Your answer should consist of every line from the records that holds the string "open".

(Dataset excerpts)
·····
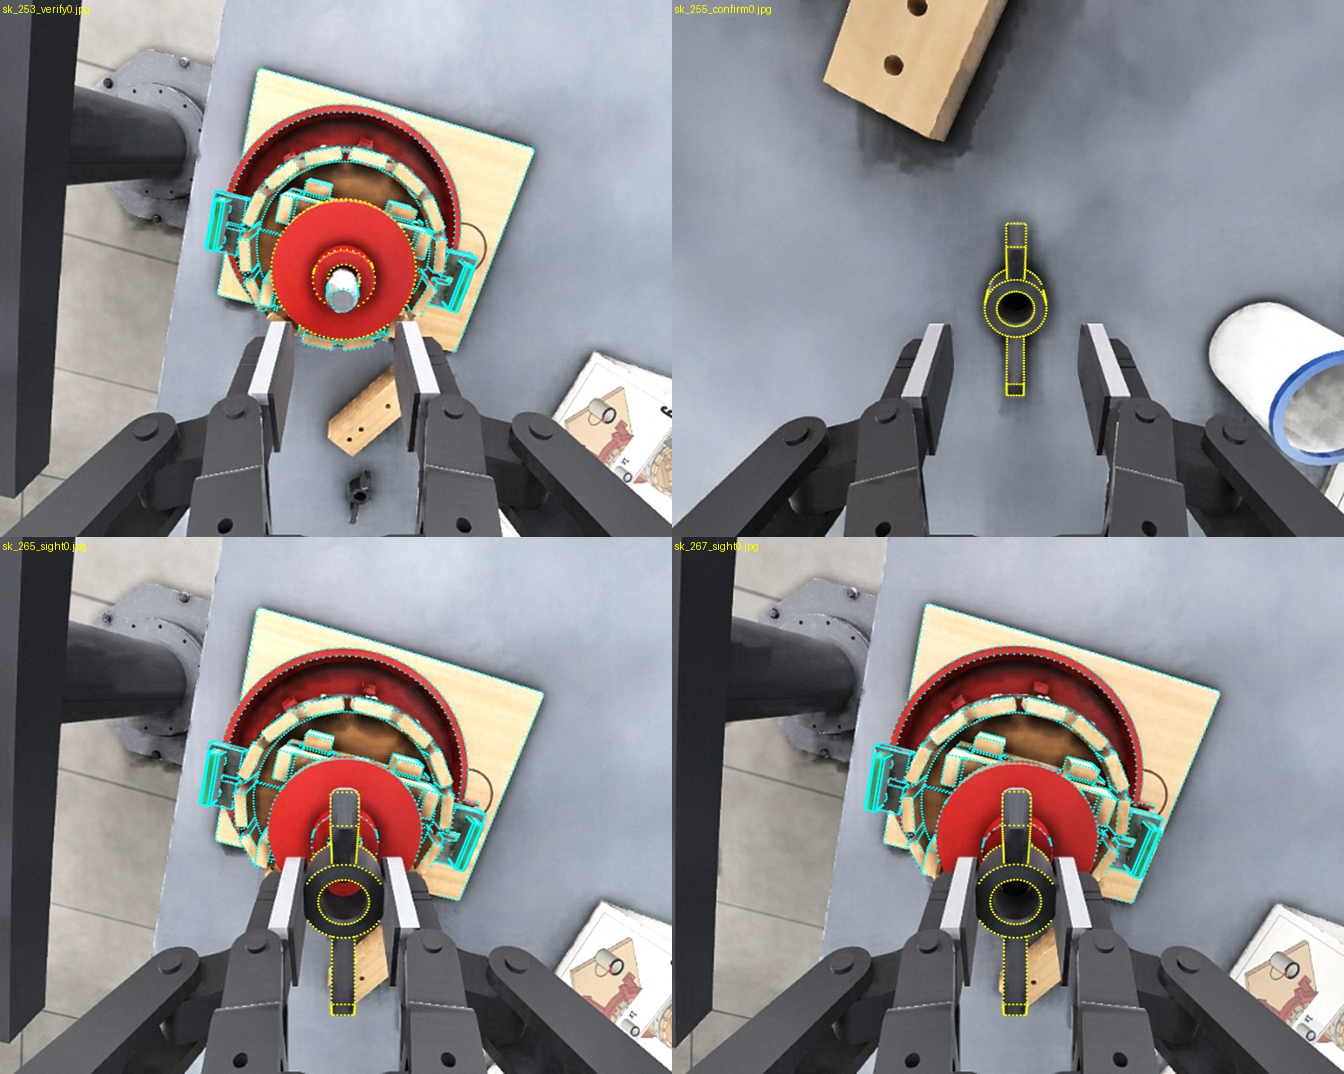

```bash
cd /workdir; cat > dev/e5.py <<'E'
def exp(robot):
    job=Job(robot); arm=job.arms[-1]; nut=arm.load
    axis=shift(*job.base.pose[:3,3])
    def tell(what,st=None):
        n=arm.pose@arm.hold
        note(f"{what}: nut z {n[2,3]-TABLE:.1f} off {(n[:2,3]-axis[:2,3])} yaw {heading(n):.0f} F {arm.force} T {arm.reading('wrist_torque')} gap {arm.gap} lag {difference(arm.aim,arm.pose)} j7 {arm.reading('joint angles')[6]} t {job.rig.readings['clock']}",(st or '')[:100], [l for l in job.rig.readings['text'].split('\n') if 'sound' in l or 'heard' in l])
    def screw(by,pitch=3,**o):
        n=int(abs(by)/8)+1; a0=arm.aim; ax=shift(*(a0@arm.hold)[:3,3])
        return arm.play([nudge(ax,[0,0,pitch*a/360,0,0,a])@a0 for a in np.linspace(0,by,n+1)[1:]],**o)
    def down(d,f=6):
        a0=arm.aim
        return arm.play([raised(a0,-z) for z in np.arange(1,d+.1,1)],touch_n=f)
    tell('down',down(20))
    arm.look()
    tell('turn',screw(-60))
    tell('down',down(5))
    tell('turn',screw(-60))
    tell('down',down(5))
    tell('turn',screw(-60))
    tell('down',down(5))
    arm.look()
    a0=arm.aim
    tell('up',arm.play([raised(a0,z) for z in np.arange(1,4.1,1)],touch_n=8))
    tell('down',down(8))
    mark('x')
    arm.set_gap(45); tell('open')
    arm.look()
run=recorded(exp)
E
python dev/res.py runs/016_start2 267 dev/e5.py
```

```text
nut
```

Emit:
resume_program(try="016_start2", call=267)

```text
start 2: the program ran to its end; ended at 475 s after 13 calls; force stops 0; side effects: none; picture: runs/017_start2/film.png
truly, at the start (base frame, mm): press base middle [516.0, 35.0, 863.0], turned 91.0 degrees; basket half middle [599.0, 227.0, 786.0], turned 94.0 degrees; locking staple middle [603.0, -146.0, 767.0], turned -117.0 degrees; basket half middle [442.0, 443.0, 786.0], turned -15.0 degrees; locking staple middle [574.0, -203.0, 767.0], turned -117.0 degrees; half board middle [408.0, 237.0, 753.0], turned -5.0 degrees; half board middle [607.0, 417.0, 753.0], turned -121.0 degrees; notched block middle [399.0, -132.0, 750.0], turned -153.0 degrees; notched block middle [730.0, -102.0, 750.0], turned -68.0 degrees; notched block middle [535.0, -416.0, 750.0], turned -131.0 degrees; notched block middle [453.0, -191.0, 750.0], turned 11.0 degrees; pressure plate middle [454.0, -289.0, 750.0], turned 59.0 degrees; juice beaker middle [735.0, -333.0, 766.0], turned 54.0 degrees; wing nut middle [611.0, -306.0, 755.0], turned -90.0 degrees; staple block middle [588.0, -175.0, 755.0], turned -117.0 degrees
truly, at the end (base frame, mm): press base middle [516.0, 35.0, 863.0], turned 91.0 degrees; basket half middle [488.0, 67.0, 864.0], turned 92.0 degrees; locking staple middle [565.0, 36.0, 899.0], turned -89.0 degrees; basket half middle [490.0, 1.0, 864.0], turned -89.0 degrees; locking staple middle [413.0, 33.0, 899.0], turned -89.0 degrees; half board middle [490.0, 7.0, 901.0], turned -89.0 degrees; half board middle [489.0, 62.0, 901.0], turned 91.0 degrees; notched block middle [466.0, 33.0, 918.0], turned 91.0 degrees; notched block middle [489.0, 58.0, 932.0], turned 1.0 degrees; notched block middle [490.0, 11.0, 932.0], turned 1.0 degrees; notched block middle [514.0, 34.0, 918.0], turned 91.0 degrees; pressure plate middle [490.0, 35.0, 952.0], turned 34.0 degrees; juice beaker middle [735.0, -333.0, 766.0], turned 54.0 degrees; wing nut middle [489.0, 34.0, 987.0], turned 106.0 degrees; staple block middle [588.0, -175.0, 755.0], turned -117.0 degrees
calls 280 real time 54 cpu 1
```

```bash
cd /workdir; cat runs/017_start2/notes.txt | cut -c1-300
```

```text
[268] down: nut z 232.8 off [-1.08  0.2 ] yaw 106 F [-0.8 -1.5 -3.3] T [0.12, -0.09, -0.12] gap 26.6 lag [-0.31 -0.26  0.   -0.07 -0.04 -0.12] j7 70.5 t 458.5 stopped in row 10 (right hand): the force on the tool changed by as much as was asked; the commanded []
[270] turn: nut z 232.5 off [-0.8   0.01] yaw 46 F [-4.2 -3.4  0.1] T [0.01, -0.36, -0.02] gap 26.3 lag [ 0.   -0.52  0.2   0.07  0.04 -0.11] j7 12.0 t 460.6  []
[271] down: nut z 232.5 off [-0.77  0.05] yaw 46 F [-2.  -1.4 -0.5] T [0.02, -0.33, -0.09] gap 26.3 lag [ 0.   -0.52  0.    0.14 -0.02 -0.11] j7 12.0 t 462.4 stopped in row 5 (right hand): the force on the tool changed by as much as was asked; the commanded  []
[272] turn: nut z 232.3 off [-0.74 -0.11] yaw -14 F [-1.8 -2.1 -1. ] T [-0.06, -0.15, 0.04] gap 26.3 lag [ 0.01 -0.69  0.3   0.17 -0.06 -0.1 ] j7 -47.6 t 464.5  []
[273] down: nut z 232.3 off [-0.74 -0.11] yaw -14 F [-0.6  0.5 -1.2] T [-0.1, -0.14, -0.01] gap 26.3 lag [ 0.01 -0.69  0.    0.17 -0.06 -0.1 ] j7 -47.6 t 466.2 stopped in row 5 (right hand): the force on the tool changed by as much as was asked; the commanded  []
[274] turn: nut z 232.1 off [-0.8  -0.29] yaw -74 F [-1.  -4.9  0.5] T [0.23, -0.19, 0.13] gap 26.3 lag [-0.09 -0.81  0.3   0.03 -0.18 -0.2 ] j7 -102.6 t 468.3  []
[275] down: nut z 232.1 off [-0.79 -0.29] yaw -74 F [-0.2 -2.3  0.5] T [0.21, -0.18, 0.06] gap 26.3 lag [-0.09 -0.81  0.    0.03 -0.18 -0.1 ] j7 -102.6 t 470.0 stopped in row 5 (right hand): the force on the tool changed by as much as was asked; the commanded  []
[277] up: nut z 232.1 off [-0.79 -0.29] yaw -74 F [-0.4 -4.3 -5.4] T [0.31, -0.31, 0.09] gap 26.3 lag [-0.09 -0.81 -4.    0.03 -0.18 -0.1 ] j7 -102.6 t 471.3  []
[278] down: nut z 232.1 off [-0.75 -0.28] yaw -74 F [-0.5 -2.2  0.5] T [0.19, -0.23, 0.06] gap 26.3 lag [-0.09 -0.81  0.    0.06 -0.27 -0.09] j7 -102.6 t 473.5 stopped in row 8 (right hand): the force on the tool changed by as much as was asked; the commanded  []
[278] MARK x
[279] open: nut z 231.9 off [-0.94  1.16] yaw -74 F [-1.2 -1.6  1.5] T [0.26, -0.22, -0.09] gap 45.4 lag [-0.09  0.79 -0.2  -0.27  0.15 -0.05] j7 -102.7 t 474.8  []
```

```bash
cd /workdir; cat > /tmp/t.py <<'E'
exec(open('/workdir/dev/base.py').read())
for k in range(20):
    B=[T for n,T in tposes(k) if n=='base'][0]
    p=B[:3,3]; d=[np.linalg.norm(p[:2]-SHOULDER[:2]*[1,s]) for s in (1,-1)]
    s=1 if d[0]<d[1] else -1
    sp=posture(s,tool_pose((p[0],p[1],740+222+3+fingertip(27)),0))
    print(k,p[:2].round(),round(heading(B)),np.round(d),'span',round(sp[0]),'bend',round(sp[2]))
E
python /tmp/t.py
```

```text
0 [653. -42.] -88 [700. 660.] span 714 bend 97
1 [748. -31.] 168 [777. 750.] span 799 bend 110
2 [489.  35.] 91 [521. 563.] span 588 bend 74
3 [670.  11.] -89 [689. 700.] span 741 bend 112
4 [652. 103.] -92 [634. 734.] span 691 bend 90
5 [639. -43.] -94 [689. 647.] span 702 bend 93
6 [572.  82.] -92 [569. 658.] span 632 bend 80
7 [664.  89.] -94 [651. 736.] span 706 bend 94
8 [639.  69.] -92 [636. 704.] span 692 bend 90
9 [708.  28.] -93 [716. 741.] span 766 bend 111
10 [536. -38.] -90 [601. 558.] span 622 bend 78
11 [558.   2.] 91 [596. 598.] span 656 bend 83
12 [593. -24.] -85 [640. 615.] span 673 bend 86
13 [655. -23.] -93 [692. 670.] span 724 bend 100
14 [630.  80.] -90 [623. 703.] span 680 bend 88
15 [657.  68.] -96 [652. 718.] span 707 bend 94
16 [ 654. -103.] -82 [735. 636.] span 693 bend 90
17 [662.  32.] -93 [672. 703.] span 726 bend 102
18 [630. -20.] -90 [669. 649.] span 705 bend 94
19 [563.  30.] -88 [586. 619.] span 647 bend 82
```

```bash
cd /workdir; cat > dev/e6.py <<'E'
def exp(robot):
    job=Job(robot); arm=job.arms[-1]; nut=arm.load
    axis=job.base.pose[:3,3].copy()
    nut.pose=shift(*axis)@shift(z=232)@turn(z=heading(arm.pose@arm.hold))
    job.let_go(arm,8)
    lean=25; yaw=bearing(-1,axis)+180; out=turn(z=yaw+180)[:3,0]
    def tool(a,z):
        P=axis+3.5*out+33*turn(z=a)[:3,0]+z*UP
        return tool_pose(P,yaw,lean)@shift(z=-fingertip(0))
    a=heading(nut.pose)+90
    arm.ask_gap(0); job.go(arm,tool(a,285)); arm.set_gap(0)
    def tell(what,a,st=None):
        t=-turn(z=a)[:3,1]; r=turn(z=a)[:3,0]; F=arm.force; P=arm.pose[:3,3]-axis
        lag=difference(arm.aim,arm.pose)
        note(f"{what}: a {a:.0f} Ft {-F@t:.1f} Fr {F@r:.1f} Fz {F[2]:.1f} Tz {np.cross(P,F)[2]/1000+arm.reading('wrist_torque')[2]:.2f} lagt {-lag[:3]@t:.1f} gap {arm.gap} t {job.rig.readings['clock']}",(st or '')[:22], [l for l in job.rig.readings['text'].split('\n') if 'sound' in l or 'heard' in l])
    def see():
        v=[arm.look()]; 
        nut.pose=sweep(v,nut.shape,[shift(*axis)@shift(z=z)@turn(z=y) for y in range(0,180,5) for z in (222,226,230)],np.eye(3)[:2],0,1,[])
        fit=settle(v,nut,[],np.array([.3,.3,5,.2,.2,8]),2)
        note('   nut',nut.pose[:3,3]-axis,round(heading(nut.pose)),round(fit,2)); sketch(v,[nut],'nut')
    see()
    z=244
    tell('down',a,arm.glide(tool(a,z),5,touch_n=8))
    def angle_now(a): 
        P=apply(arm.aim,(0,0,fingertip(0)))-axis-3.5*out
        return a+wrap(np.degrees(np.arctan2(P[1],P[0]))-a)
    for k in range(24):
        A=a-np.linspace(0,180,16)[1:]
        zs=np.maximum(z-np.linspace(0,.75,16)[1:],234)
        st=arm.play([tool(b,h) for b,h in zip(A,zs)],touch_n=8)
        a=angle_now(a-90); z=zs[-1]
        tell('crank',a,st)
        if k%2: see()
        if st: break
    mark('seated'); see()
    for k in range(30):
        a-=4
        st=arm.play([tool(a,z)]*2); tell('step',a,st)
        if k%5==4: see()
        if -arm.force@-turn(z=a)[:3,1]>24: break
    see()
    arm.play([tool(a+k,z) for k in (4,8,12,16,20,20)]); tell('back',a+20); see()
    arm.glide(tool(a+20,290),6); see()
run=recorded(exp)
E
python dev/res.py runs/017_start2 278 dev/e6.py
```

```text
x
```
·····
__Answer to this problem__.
    arm.set_gap(45); tell('open')
[279] open: nut z 231.9 off [-0.94  1.16] yaw -74 F [-1.2 -1.6  1.5] T [0.26, -0.22, -0.09] gap 45.4 lag [-0.09  0.79 -0.2  -0.27  0.15 -0.05] j7 -102.7 t 474.8  []
exec(open('/workdir/dev/base.py').read())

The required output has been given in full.